ABOVE: Jaylin Stewart at Sheherazade during her installation and performance of God Rest America Photos courtesy of the artist


SPEAKING: Jaylin Stewart


Q&A
with Mary Clore



At the age of twenty-four, Jaylin Stewart is already the founder of a non-profit, an educator, a community role model recognized with awards and accolades, and a prolific artist. Her work ranges from painting and mixed media to installation and performance, through which she examines the effects of gun violence, drugs, wealth disparity, and capitalist greed. In August of 2019, her installation God Rest America converted the white-walled garage space at Sheherazade into a growing memorial, modeled after the kind of street-side memorials often created by community members at sites of violence. Mary Clore joined Stewart in her studio on 42nd Street to discuss her work as a source of healing, as well as a means of activism.

MC: I like to start my interviews by asking what it means to be an artist here in Louisville. What does that mean to you, Jaylin?

JS: I think that being an artist here in Louisville may be a little bit different to me than to other artists. I almost feel like a local hero or a neighborhood hero, especially with the topic that I choose to share with my city.
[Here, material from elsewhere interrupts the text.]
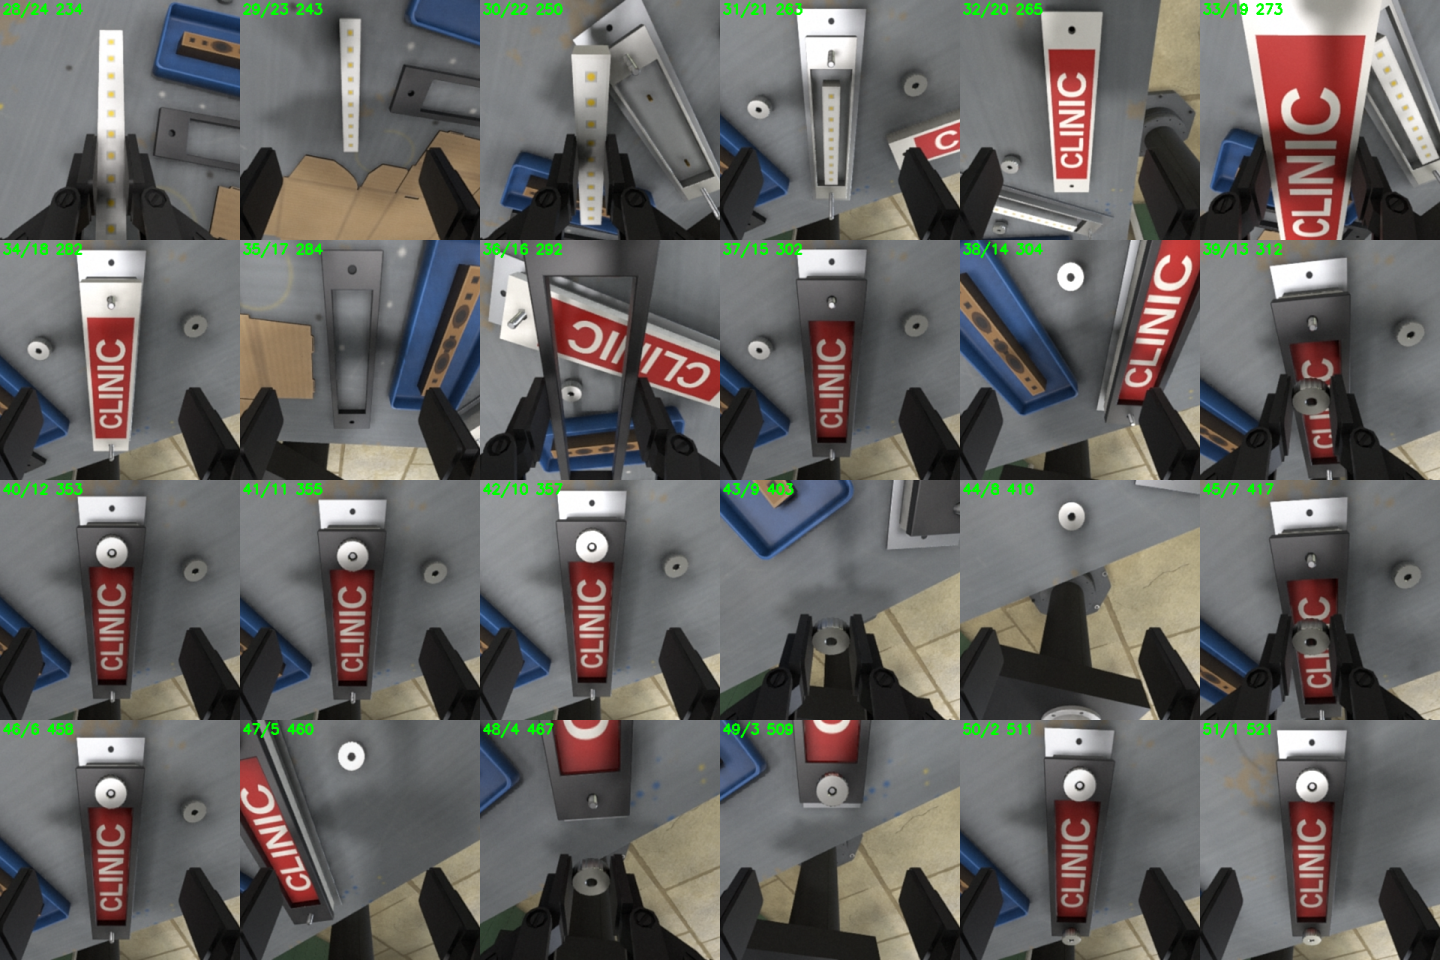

It's important to be an artist here in Louisville, Kentucky, especially as a young black woman. There are not many black female artists here, especially in their early twenties. It's very important for young people to see young artists, to see people who look like them or may have come from a background like theirs. I also feel like being an artist in Louisville is being a leader. I'm able to have a voice, I'm able to have opinions that people really value and listen to. It's an important title that I carry.

MC: Can you describe your practice?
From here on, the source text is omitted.